13 maio, 2011

Ninguém tá escutando o que eu quero dizer. Ninguém tá me dizendo o que eu quero escutar. Ninguém tá explicando o que eu quero entender. Ninguém tá entendendo o que eu quero explicar.

11 maio, 2011

Chorar por tudo que se perdeu, por tudo que apenas ameaçou e não chegou a ser, pelo que perdi de mim, pelo ontem morto, pelo hoje sujo, pelo amanhã que não existe, pelo muito que amei e não me amaram, pelo que tentei ser correto e não foram comigo. Meu coração sangra com uma dor que não consigo comunicar a ninguém...

‘Vem para que eu possa recuperar sorrisos, pintar teu olho escuro com kol, salpicar tua cara com purpurina dourada, rezar, gritar, cantar, fazer qualquer coisa, desde que você venha, para que meu coração não permaneça esse poço frio sem lua refletida. Porque nada mais sou além de chamar você agora, porque tenho medo e estou sozinho, porque não tenho medo e não estou sozinho, porque não, porque sim, vem e me leva outra vez para aquele país distante onde as coisas eram tão reais e um pouco assustadoras dentro da sua ameaça constante, mas onde existe um verde imaginado, encantado, perdido.’
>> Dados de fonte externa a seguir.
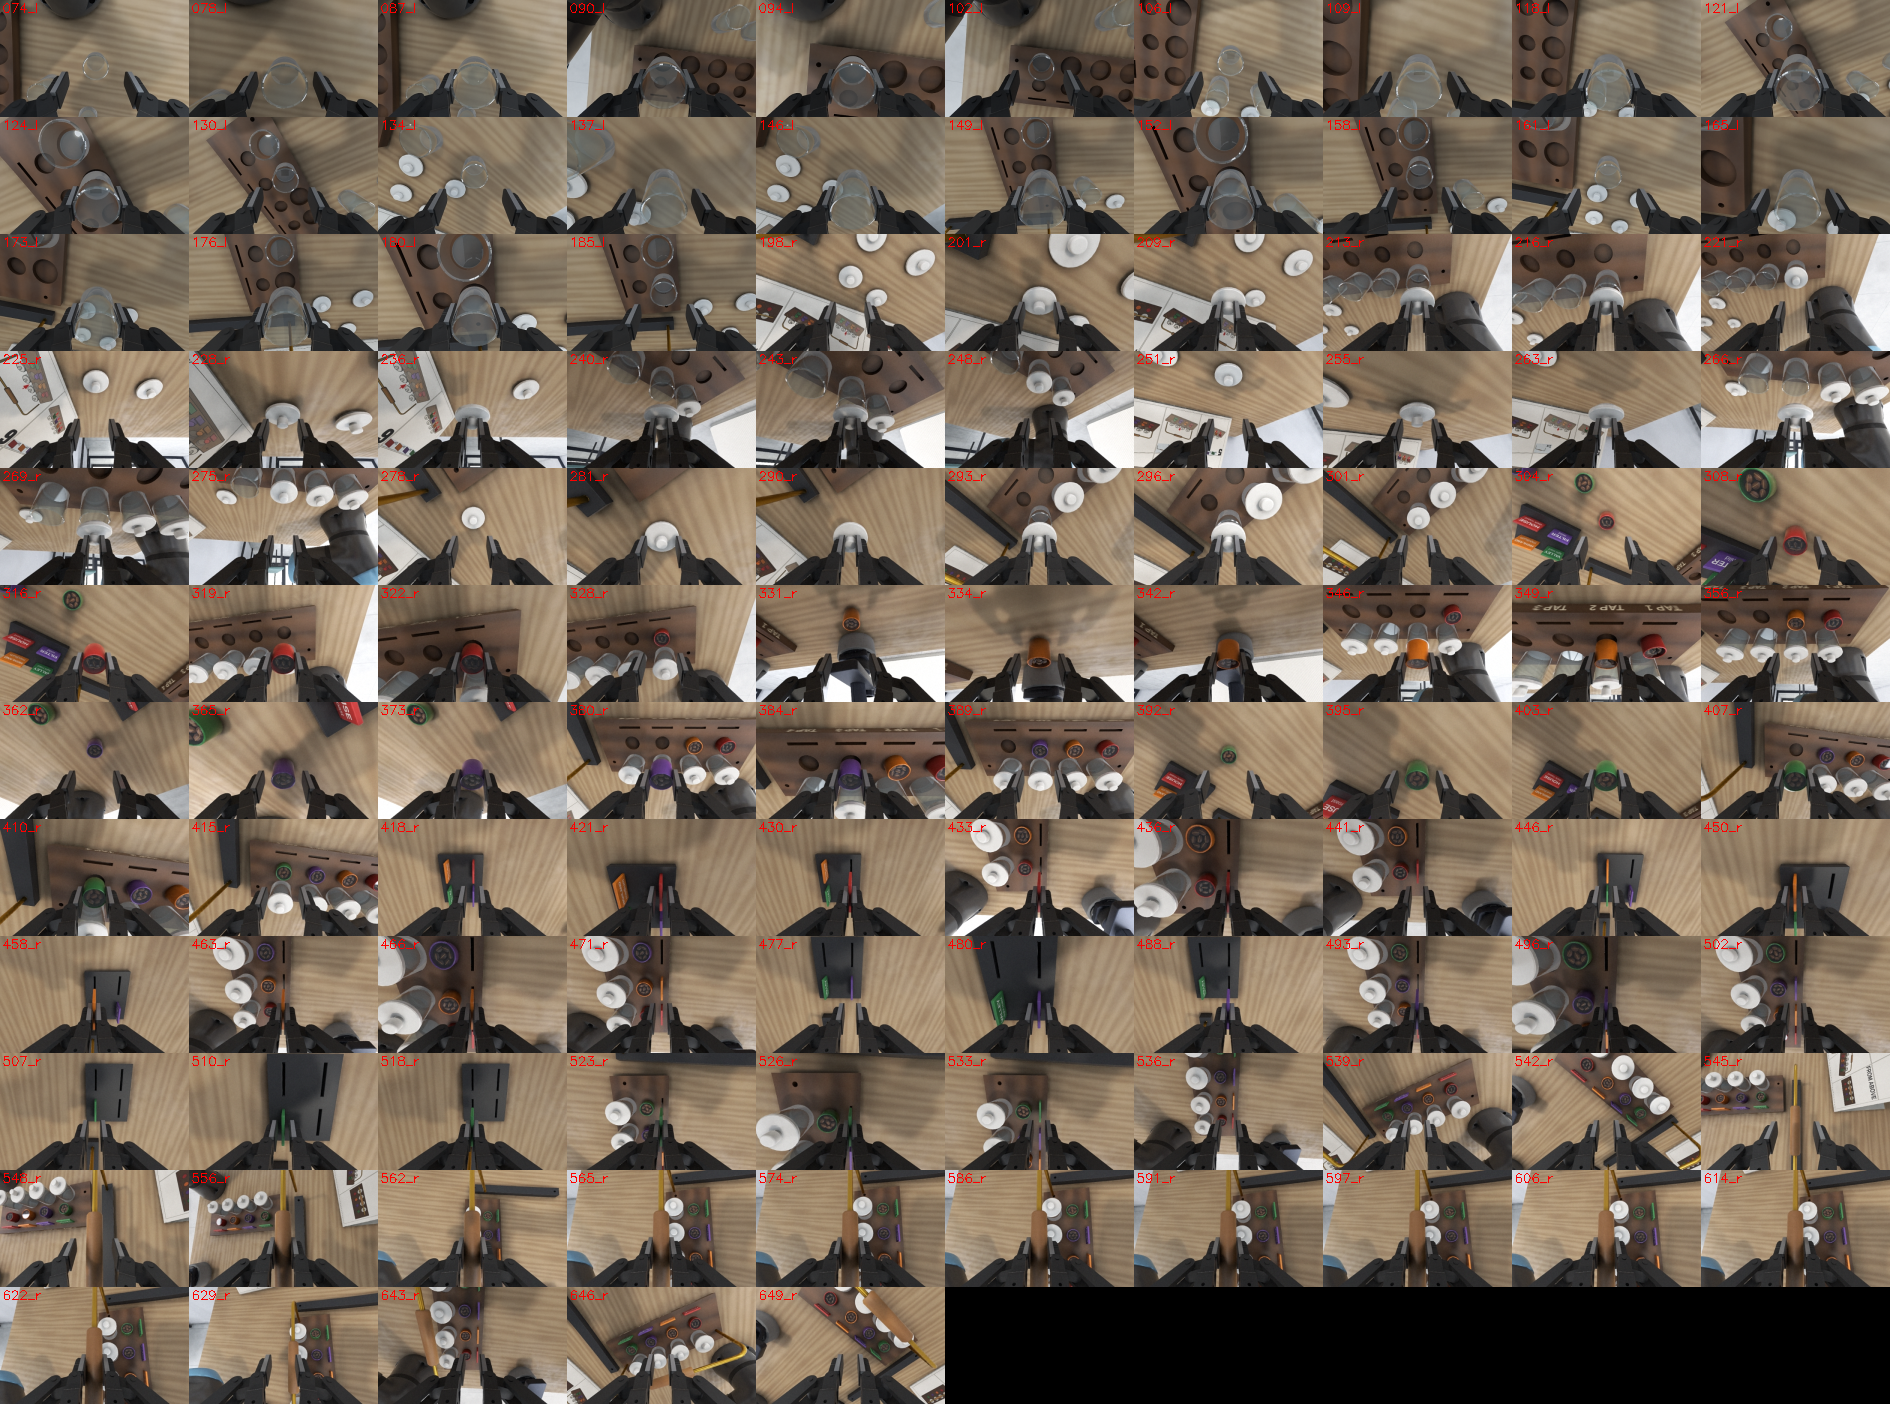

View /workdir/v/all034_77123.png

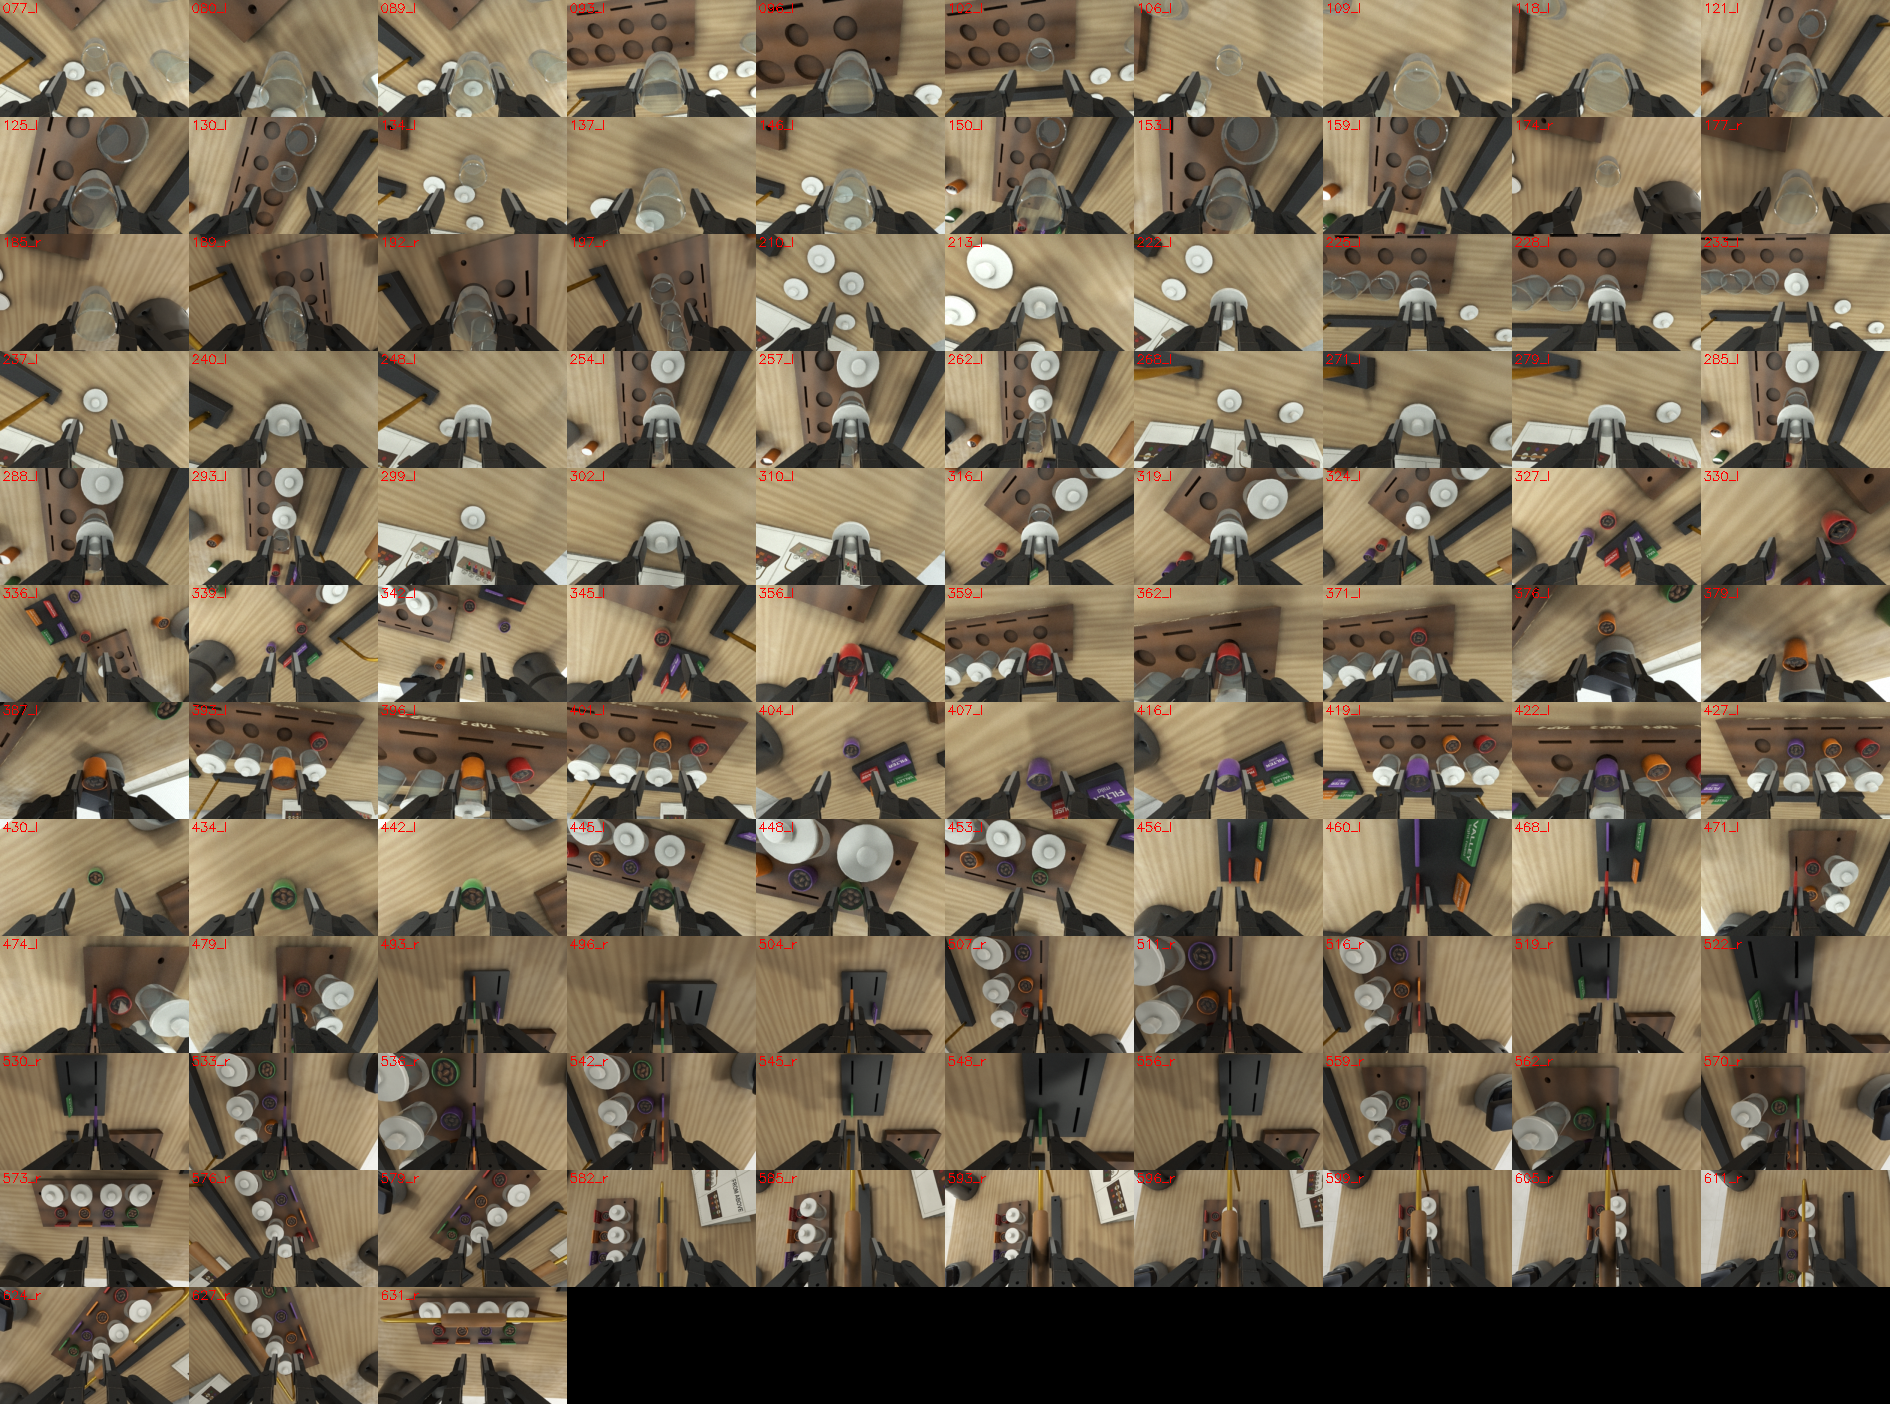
- Tudo dói e eu já nem sei pra onde ir, nem o que fazer. Se ao menos voce me amasse um pouco... eu nao estaria aqui e agora, neste bar, sozinho, longe de você e de mim...

...

Ah, fumarás demais, beberás em excesso, aborrecerás todos os amigos com tuas histórias desesperadas, noites e noites a fio permanecerás insone, dormirás dias adentro, noites afora, faltarás ao trabalho, escreverás cartas que não serão nunca enviadas, consultarás búzios, números, cartas e astros, pensarás em fugas e suicídios em cada minuto de cada novo dia, chorarás desamparado atravessando madrugadas em tua cama vazia, não conseguirás sorrir nem caminhar alheio pelas ruas sem descobrires em algum jeito alheio o jeito exato dele, em algum cheiro estranho o cheiro preciso dele.

08 maio, 2011

Tudo isso dói. Mas eu sei que passa, que se está sendo assim é porque deve ser assim, e virá outro ciclo, depois (...) Certo, muitas ilusões dançaram – mas eu me recuso a descrer absolutamente de tudo, eu faço força pra manter algumas esperanças acesas,  como velas. Também não quero dramatizar e fazer dos problemas reais monstros insolúveis, becos-sem-saída. Nada é muito terrível. Só viver, não é? A barra mesmo é ter que estar vivo e ter que desdobrar, batalhar um jeito qualquer de ficar numa boa (...)
..seu heroísmo residia na defesa, não no ataque.